Les autorités burkinabè durcissent une nouvelle fois le ton face aux médias internationaux. Le Conseil supérieur de la communication (CSC) a annoncé, ce mardi 5 mai 2026, l’interdiction de diffusion des programmes de TV5 Monde sur l’ensemble du territoire national, invoquant des manquements graves dans la couverture de la lutte contre le terrorisme au Burkina Faso et au Mali.
Dans un communiqué officiel, le président du CSC, Wendingoudi Louis Modeste Ouédraogo, justifie cette décision par « de nombreux manquements à la loi, à l’éthique et à la déontologie » observés dans plusieurs éditions du journal télévisé de la chaîne, entre avril et mai 2026. Les griefs portent notamment sur des faits de « désinformation » et « d’apologie du terrorisme » liés à la couverture des opérations sécuritaires dans la région, ainsi qu’aux attaques terroristes survenues le 25 avril 2026 au Mali.
Une décision dans la continuité d’une ligne ferme
Cette suspension s’inscrit dans un contexte de vigilance accrue des autorités burkinabè vis-à-vis du traitement médiatique des questions sécuritaires. Déjà en 2024, TV5 Monde avait été suspendue à deux reprises, les 27 avril et 18 juin, pour des motifs similaires, témoignant d’une relation tendue entre l’organe de régulation et certains médias internationaux.
Le CSC appelle désormais l’ensemble des organes de presse opérant dans le pays à faire preuve de « rigueur professionnelle » et à respecter strictement les principes éthiques et déontologiques, en particulier sur des sujets jugés sensibles pour la sécurité nationale.
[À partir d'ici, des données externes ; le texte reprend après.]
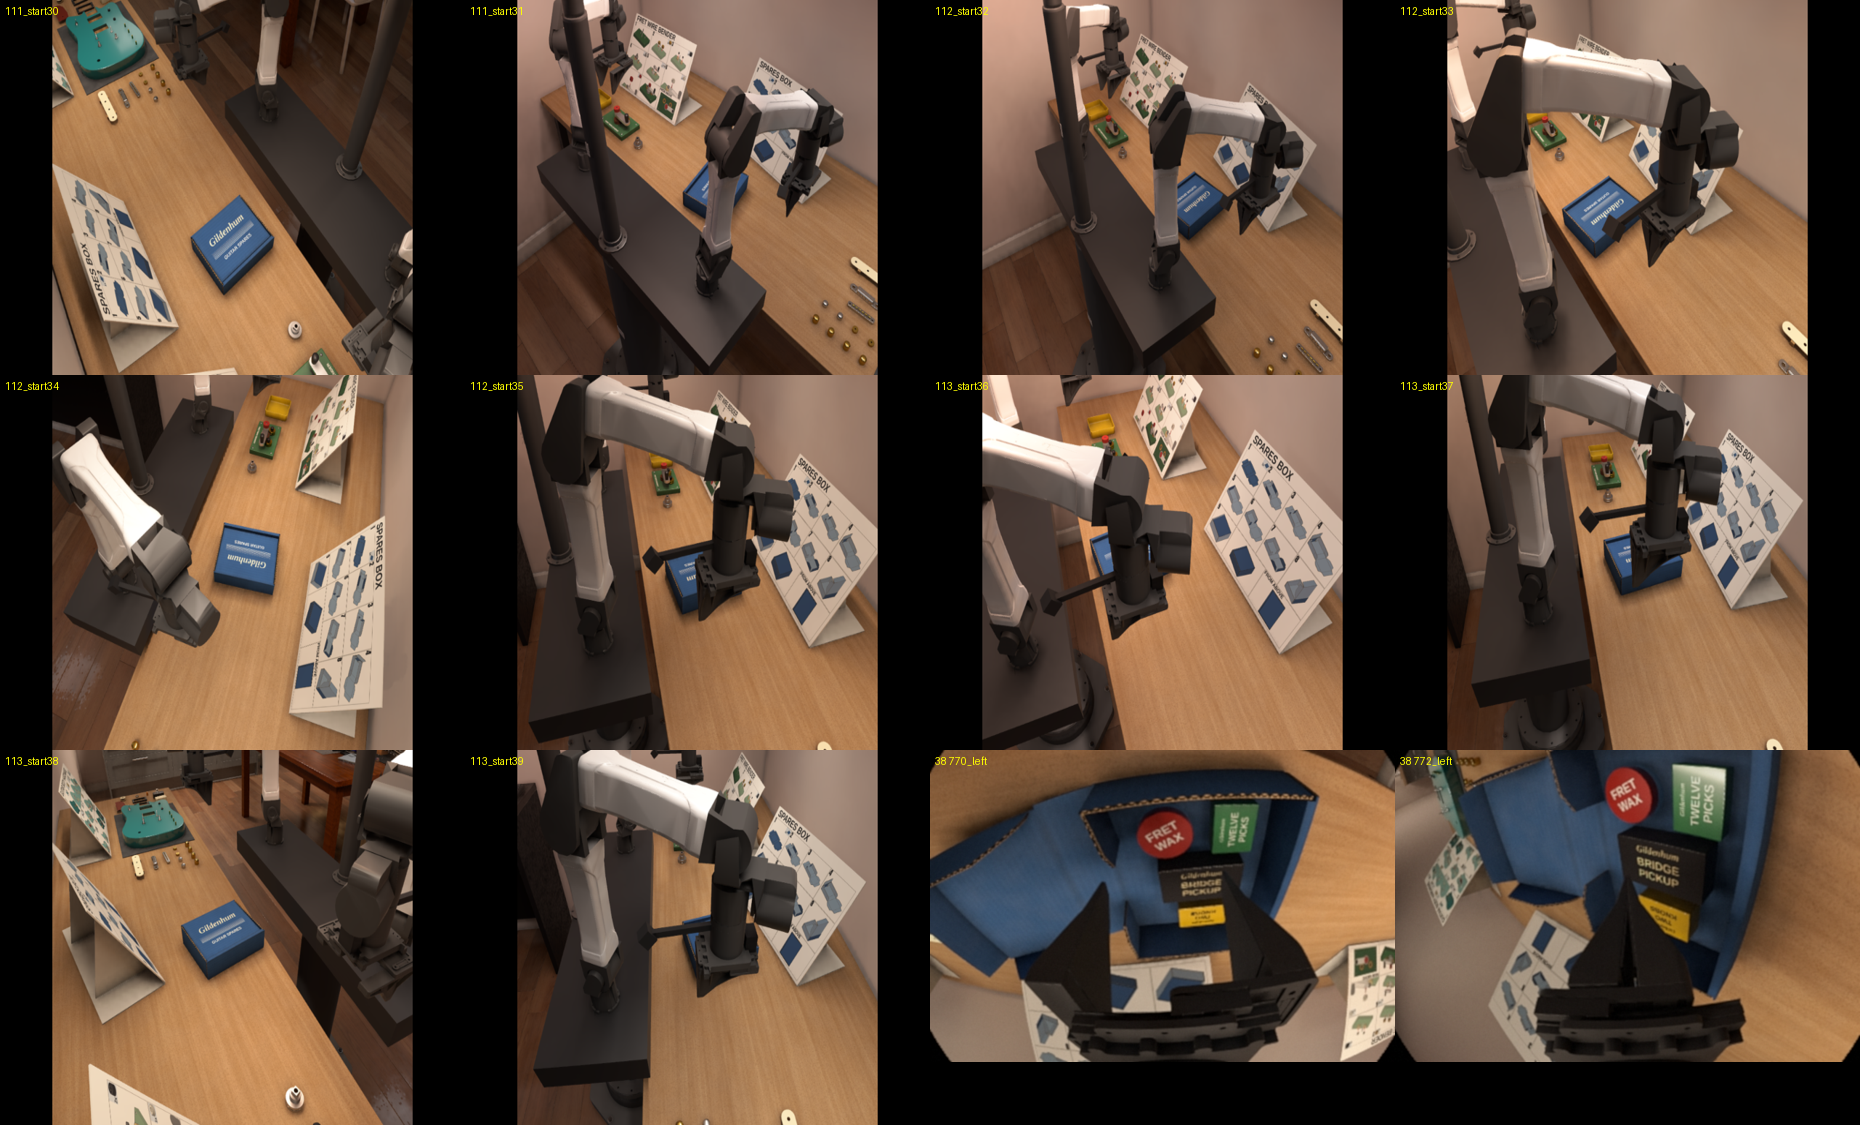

Une série de restrictions visant des médias étrangers
Depuis 2023, plusieurs médias occidentaux, en majorité français, ont été suspendus ou interdits de diffusion au Burkina Faso. Parmi eux figurent Radio France Internationale, France 24, LCI, ainsi que les publications Le Monde et Jeune Afrique. Les autorités leur reprochent des traitements biaisés ou préjudiciables à l’effort de guerre contre les groupes armés. Cette politique restrictive s’inscrit dans une stratégie plus large de contrôle de l’information dans un contexte régional marqué par une insécurité persistante.
Le Burkina Faso, à l’instar du Mali, est confronté depuis plusieurs années à une intensification des attaques menées par des groupes armés affiliés à des organisations terroristes. Face à cette menace, les autorités des deux pays ont renforcé leurs dispositifs militaires et sécuritaires, tout en adoptant une posture plus ferme vis-à-vis de la circulation de l’information.
La suspension de TV5 Monde illustre ainsi la sensibilité croissante des États sahéliens quant à la narration médiatique des conflits qui les affectent. Entre impératifs sécuritaires et liberté de la presse, l’équilibre reste fragile, dans une région où l’information est devenue, elle aussi, un enjeu stratégique.